一九九八年九月,在他們住的小城的健康博覽會上,小哥倆知道了法輪功,優美舒緩的功法和熱情和善的修煉人讓他們感到溫暖又遙遠,親切又陌生,似曾相識卻從未曾相見,從未有過的感覺。博覽會結束時,他們在即將開始的教功班報名表上簽了名。
傑森:我們的家是非常典型的郊區加拿大人家庭,我們從小受到西方式的教育,東方對於我來說是很遙遠的,從未想過會跟中國有聯繫。所以第一次讀《轉法輪》時,就像讀天書一樣,因為很多關於修煉的名詞我從來沒聽說過。但是真善忍的法理吸引了我,引導我一步步走進修煉的門。
思婷:是的,我在健康博覽會上接觸了修煉人,學了功,感覺非常好。後來每到週末他們開車幾個小時來我們小城跟我們一起煉功,讀書,探討。真的,從來沒有見過這樣的一群人,完全沒有個人目的,付出,努力都是一心為別人。我非常感動,心裏想,我也願意成為這樣的人,我也希望別人也能這樣尊敬我。他們是中國人也沒關係,我願意跟他們交朋友。是法輪大法把他們變成這麼好的,那我也要學,書看不懂也沒關係,多看就會懂了。
解說:就這樣,加拿大法輪大法修煉人中又多了一對年輕的,金髮碧眼的孿生兄妹。
傑森:那時我們都還在上高中。我不再像以前那樣跟同學們競爭,而是努力做好功課,常常想著別人,願意花時間幫助別人。心態平和,思想專注,沒有了心理壓力,我的成績反而更好,高中畢業時我得到了很多褒獎。

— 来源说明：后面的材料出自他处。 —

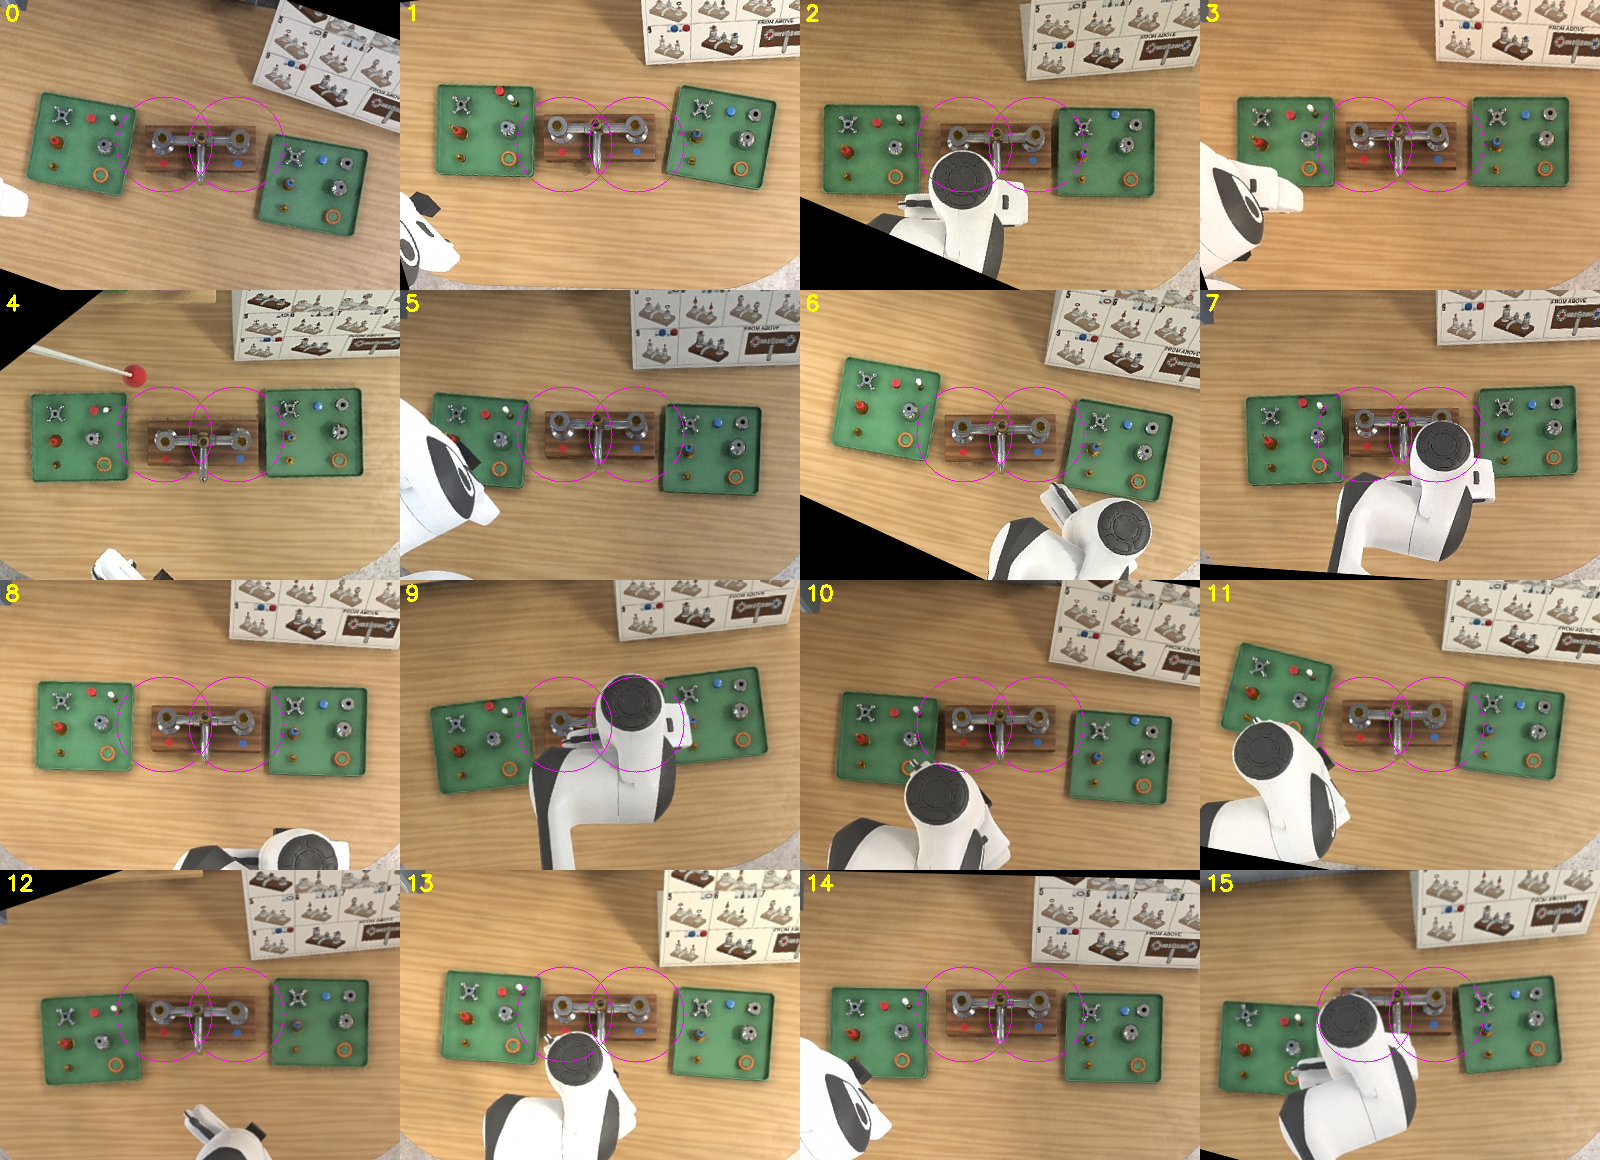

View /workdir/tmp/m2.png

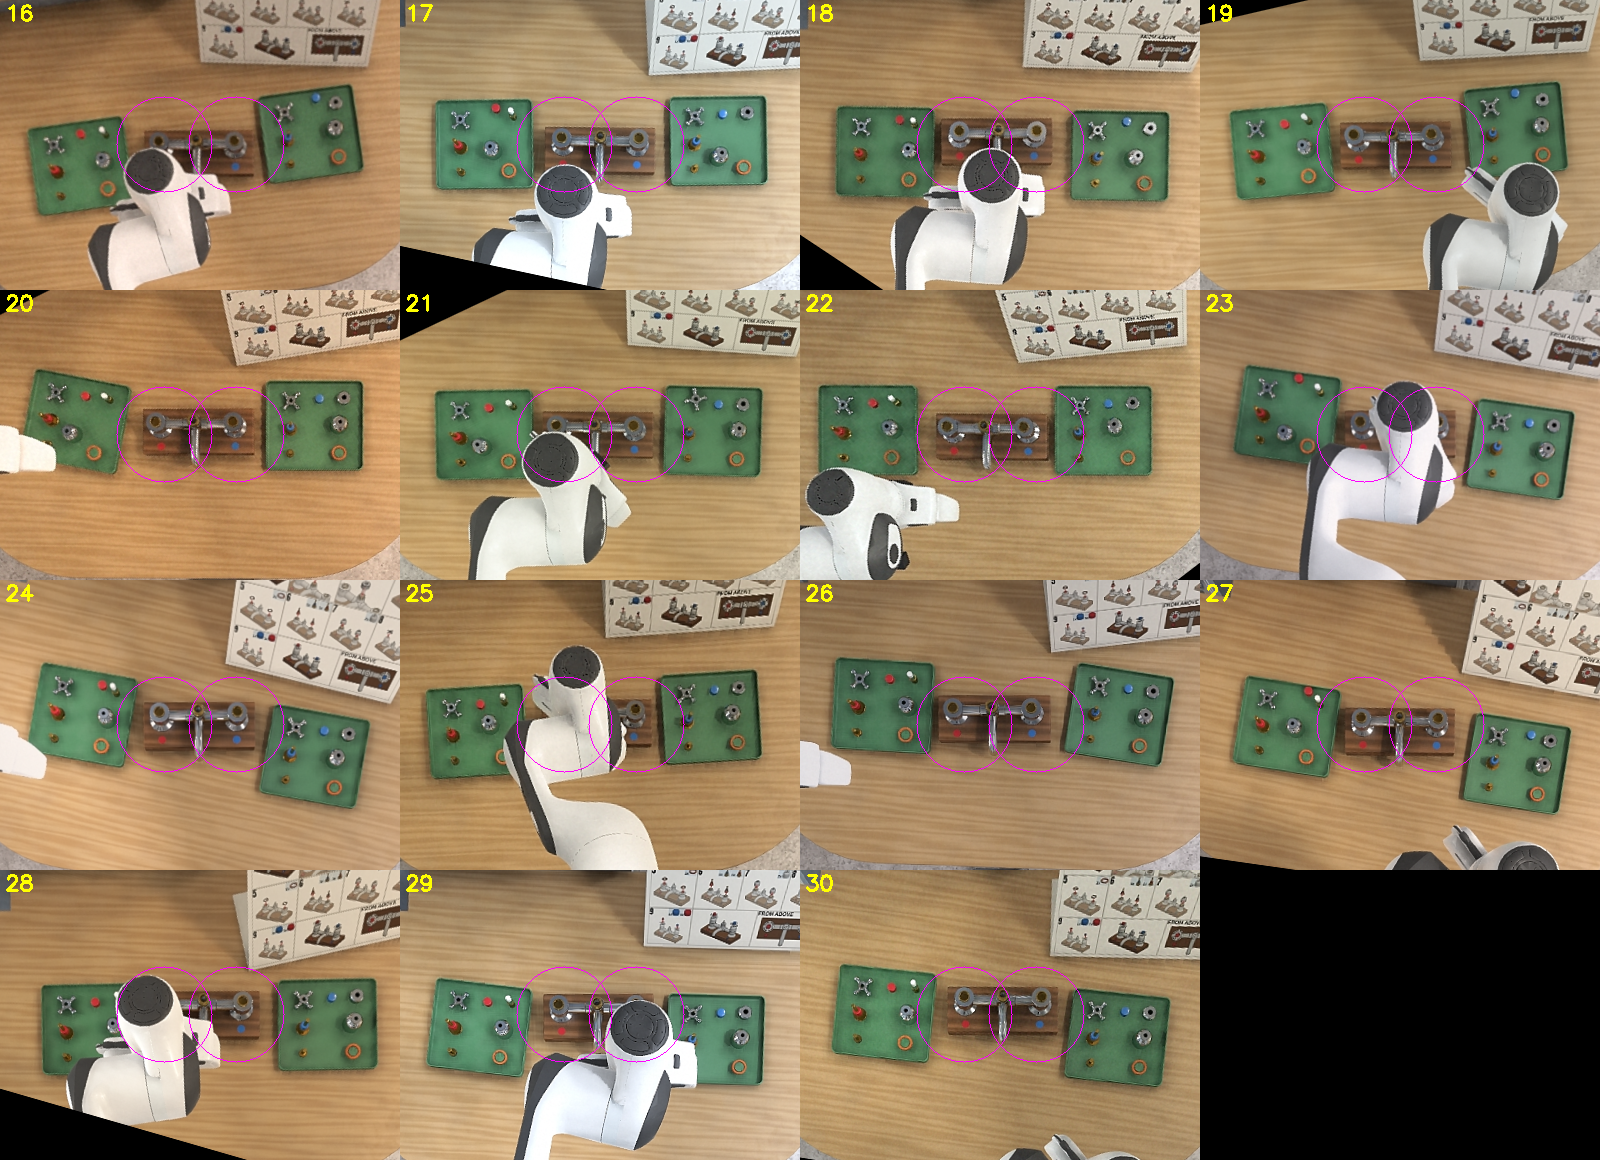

思婷:我過去一直不知道自己將來做甚麼,上不上大學,工不工作,喜歡作甚麼,一直很茫然,學習成績不是很好。修煉後,我發現自己不知不覺思路清晰了,知道如何安排自己,也發現了自己的特長。在補齊了功課後,申請了大學,所有的大學都錄取了我。我選擇了這所我喜歡的學校和專業。兒童青少年教育研究。
解說:修煉一年後,傑森考上了多倫多大學,離家來到多倫多,跟修煉人接觸多了,傑森對中國文化產生了興趣。 場景:傑森和中國人在一起,吃飯,學中文,唱歌,開玩笑……,思婷選中文課……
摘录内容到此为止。